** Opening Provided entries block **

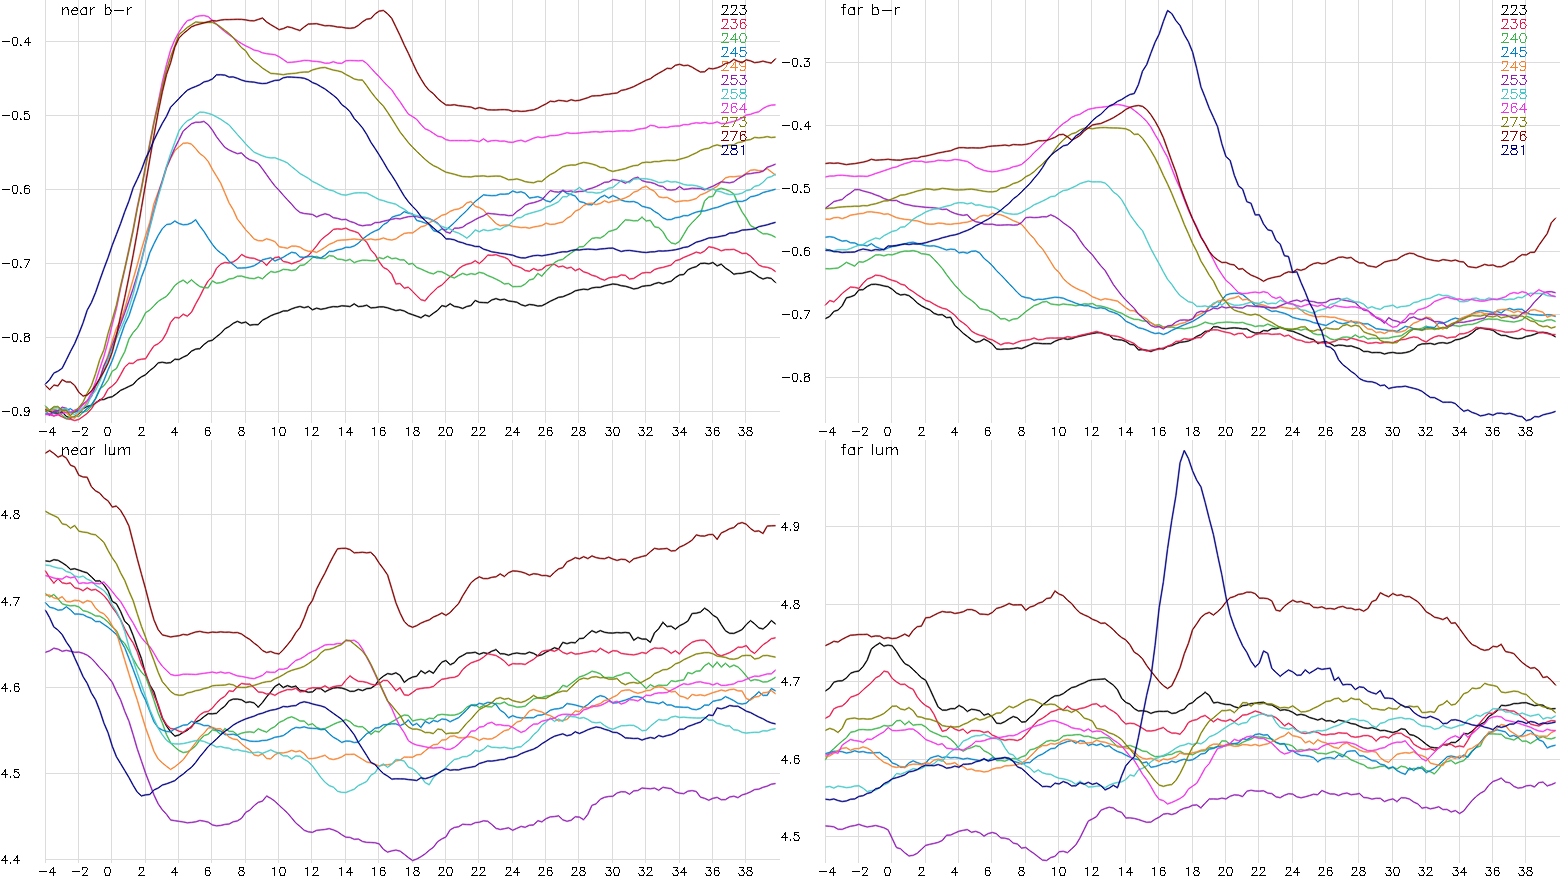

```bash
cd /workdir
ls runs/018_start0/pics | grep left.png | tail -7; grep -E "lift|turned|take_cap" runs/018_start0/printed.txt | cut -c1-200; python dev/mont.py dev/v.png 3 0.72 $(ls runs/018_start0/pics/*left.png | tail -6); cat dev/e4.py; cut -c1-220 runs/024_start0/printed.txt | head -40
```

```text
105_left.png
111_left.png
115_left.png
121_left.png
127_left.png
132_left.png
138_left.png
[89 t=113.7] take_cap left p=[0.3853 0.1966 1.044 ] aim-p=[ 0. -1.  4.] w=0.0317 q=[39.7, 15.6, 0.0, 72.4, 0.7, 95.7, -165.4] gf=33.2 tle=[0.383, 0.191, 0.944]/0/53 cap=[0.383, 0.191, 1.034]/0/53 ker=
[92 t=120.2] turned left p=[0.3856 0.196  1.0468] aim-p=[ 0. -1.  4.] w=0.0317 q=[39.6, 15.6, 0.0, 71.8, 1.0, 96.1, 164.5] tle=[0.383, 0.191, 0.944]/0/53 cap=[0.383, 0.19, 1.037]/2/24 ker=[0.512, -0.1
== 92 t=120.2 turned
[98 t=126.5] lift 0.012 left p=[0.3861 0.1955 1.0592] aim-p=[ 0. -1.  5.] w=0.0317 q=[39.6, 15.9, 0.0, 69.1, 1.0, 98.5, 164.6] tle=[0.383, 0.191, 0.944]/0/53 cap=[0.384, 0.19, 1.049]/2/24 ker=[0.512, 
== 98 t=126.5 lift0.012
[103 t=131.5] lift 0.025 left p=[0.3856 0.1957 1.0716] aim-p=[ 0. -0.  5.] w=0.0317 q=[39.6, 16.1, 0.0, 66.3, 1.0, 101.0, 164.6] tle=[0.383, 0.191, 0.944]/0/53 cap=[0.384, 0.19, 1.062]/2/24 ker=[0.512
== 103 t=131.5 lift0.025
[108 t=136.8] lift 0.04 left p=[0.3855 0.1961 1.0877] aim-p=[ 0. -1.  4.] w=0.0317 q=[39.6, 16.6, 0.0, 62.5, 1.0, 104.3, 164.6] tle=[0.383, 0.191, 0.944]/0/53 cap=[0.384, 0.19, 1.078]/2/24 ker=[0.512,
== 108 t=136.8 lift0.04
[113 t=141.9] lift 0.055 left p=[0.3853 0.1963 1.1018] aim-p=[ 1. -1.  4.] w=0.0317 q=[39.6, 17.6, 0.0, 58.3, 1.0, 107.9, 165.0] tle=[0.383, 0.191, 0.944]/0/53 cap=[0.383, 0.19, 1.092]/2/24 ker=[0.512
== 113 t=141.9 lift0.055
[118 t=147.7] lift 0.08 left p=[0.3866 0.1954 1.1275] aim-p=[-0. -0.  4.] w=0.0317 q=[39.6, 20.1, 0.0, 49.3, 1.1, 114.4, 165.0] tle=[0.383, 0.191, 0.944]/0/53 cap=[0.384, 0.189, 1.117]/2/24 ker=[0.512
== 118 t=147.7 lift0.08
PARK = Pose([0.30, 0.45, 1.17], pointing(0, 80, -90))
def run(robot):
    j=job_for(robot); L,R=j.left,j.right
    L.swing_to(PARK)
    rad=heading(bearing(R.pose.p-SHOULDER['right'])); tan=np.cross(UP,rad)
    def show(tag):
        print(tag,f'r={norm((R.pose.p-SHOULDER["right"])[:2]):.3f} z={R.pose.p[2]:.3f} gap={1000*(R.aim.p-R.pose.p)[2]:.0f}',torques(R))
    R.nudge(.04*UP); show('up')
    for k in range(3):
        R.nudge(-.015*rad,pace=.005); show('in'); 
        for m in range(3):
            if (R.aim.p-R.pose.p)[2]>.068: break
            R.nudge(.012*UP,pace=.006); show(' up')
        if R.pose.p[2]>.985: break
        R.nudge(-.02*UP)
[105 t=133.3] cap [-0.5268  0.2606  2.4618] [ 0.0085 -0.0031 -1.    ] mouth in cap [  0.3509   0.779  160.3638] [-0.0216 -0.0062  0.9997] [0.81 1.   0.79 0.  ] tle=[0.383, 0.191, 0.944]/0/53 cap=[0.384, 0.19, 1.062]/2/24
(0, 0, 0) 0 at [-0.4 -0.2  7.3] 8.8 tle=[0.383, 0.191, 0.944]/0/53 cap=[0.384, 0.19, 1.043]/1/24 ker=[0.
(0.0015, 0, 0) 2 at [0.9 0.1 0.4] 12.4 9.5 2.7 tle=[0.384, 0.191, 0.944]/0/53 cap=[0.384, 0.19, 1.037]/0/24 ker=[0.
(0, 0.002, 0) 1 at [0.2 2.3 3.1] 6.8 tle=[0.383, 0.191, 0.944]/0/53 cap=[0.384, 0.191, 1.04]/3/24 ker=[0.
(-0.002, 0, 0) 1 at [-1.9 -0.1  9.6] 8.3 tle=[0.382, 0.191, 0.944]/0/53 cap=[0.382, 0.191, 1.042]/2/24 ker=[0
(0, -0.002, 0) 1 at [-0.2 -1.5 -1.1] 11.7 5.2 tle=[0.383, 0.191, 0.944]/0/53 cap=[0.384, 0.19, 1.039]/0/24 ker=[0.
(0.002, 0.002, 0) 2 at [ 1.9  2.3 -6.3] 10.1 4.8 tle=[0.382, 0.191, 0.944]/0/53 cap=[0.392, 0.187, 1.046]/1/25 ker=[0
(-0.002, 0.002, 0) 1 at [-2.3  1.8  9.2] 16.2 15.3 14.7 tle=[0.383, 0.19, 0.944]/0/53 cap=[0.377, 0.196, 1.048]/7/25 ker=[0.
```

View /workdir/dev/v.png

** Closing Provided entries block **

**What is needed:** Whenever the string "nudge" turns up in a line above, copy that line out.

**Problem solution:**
    R.nudge(.04*UP); show('up')
        R.nudge(-.015*rad,pace=.005); show('in'); 
            R.nudge(.012*UP,pace=.006); show(' up')
        R.nudge(-.02*UP)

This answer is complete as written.